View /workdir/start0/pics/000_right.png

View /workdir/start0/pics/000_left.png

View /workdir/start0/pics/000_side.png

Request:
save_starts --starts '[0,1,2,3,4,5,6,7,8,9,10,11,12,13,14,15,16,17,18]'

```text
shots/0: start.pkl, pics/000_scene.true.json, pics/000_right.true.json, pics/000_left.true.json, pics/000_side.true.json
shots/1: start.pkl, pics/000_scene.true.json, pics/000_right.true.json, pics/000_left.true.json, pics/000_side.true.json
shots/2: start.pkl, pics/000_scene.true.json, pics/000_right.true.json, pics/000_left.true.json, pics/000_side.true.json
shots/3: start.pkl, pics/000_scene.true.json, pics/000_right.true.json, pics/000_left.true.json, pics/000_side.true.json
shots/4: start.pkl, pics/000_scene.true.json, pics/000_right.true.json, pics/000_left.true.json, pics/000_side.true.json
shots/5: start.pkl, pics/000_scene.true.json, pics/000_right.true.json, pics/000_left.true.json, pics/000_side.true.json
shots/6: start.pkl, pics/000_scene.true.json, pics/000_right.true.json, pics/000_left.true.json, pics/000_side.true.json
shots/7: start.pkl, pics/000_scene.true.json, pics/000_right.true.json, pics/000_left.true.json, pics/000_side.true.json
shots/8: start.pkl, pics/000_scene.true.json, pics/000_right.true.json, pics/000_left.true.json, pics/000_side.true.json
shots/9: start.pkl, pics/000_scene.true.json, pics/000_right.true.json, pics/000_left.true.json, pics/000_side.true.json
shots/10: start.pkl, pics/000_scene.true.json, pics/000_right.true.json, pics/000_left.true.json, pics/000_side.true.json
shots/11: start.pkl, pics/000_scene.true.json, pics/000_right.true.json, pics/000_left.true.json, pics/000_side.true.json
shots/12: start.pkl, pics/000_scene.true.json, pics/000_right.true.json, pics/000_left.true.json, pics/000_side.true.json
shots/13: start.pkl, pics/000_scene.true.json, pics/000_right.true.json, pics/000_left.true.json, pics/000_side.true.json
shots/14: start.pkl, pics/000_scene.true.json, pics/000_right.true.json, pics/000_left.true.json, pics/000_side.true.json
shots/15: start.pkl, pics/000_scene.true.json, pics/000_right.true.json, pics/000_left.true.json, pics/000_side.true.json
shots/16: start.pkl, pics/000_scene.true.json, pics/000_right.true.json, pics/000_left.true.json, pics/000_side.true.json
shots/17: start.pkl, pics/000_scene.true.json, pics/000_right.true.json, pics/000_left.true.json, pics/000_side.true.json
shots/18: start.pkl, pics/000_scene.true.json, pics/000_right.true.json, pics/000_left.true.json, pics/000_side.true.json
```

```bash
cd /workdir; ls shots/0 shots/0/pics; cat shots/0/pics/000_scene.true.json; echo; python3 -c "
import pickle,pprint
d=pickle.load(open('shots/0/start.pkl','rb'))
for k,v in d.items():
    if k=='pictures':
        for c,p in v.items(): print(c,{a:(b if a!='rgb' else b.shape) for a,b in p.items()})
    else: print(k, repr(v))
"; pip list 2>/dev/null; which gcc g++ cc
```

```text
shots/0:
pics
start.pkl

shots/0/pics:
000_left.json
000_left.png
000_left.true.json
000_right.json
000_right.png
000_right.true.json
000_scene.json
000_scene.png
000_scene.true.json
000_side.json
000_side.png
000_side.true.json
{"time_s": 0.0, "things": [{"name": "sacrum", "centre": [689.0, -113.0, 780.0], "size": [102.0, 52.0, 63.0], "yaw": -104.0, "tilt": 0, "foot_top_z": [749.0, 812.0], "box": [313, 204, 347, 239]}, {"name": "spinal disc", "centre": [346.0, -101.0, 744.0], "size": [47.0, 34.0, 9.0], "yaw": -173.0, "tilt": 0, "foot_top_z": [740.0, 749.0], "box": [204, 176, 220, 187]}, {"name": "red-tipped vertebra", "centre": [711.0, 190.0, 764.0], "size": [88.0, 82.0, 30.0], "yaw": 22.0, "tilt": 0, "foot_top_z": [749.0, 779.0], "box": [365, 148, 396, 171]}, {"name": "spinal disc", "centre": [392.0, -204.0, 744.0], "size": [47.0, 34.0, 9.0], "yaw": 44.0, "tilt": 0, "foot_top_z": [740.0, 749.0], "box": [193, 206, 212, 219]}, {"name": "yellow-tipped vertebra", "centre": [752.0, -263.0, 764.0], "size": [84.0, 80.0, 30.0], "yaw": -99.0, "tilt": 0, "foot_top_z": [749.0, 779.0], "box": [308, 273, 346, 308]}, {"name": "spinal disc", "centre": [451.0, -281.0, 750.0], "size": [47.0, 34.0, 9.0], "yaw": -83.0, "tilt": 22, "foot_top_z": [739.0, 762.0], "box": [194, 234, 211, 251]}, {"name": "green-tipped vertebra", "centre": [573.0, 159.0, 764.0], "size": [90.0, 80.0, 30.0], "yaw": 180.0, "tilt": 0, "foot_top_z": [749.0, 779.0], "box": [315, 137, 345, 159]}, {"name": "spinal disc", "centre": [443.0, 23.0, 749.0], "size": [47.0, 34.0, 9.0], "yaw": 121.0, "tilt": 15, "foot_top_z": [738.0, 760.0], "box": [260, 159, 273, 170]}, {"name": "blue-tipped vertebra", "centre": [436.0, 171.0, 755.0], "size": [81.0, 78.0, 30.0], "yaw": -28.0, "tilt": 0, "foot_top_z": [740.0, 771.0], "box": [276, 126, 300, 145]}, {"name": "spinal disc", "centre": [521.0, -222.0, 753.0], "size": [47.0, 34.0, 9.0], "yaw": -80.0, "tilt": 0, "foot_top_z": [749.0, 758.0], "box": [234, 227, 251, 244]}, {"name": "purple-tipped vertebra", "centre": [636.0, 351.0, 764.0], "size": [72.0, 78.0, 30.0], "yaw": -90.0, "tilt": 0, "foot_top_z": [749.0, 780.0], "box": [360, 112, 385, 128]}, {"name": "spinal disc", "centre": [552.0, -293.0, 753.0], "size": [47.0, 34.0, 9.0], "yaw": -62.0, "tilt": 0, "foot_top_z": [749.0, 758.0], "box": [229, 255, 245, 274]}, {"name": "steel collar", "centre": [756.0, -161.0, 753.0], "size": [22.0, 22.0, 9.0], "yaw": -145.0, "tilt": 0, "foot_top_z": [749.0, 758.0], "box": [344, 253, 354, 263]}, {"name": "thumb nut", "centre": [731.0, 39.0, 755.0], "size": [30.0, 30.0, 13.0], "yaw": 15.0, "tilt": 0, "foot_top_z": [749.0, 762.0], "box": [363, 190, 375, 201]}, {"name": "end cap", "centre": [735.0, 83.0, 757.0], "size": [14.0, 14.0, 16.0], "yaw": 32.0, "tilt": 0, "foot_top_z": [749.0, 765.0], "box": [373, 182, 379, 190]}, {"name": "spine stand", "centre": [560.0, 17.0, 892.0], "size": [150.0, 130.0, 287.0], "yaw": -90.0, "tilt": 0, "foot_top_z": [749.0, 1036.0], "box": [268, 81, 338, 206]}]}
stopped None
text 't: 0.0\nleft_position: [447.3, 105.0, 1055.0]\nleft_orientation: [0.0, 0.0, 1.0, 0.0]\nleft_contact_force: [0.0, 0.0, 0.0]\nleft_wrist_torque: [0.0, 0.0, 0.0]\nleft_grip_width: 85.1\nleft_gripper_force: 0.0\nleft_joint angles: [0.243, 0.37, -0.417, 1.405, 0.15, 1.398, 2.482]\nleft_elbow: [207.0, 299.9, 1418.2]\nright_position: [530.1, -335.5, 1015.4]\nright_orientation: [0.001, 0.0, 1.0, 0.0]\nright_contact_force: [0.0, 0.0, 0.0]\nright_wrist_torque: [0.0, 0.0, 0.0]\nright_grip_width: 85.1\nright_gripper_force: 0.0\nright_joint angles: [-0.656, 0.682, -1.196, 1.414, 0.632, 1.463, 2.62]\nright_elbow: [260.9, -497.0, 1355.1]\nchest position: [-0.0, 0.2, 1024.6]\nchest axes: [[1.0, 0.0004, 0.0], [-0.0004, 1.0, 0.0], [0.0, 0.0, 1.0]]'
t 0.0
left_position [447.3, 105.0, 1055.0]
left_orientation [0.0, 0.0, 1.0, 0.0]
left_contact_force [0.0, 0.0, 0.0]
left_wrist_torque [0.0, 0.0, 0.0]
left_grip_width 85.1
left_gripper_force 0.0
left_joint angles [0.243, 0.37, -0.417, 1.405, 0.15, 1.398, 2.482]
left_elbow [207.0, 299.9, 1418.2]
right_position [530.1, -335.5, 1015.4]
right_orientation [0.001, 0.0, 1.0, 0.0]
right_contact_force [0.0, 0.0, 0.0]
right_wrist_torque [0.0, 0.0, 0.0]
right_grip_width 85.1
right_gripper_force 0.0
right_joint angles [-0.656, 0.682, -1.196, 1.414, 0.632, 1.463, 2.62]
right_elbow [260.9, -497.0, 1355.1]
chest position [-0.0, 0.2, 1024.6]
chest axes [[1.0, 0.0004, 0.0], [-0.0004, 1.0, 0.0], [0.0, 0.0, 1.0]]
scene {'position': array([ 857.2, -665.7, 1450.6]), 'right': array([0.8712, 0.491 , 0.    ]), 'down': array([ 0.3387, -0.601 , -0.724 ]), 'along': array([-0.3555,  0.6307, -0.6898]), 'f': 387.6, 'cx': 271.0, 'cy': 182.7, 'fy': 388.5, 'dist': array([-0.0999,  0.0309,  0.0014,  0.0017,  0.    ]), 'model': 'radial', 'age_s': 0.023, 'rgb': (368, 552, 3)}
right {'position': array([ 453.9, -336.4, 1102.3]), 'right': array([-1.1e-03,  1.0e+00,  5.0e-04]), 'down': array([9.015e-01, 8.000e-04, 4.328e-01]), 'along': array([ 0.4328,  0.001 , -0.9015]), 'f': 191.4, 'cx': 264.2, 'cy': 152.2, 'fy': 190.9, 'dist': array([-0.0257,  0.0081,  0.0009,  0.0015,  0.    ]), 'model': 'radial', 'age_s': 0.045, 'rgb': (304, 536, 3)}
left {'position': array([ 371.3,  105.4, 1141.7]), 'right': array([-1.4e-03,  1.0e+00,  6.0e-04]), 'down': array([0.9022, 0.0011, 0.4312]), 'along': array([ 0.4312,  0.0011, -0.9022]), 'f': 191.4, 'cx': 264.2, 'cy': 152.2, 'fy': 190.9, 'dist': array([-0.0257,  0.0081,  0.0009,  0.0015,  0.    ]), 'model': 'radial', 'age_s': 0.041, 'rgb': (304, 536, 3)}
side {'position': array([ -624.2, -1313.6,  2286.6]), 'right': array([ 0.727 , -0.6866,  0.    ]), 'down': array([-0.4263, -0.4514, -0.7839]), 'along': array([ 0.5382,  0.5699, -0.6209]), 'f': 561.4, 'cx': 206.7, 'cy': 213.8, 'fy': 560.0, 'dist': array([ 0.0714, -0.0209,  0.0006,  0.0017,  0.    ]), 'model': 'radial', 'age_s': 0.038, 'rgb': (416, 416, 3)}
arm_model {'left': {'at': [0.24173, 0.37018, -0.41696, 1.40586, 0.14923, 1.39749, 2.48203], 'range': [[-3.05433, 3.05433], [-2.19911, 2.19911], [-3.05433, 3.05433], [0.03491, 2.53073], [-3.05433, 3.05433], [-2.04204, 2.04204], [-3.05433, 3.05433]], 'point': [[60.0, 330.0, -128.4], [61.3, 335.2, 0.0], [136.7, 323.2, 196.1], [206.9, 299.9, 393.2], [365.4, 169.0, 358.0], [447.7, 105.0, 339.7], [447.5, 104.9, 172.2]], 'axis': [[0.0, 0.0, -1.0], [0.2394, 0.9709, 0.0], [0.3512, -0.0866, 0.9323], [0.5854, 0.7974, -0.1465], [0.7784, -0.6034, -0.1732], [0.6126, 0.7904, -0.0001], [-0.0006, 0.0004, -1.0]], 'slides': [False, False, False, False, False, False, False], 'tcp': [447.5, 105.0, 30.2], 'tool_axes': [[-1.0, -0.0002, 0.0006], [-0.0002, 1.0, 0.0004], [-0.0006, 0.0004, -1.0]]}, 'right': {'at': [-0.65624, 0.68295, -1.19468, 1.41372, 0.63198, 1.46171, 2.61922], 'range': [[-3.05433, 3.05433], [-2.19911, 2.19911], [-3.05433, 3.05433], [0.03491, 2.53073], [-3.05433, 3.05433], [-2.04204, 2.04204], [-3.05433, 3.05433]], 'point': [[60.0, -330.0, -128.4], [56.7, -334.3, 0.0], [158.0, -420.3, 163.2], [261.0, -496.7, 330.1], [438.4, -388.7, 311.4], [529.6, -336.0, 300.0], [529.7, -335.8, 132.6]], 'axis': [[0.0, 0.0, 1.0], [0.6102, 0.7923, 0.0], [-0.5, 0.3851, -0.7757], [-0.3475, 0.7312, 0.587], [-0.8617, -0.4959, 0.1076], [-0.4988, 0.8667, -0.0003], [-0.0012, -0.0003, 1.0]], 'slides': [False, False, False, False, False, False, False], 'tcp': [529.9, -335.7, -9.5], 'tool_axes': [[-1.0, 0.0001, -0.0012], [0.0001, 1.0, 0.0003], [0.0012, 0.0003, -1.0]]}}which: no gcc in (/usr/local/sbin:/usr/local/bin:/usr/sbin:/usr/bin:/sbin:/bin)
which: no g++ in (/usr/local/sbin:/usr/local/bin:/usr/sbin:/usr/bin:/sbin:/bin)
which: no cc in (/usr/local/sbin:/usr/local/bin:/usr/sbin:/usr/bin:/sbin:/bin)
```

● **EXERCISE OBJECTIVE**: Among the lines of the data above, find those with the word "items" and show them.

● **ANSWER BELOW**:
for k,v in d.items():
        for c,p in v.items(): print(c,{a:(b if a!='rgb' else b.shape) for a,b in p.items()})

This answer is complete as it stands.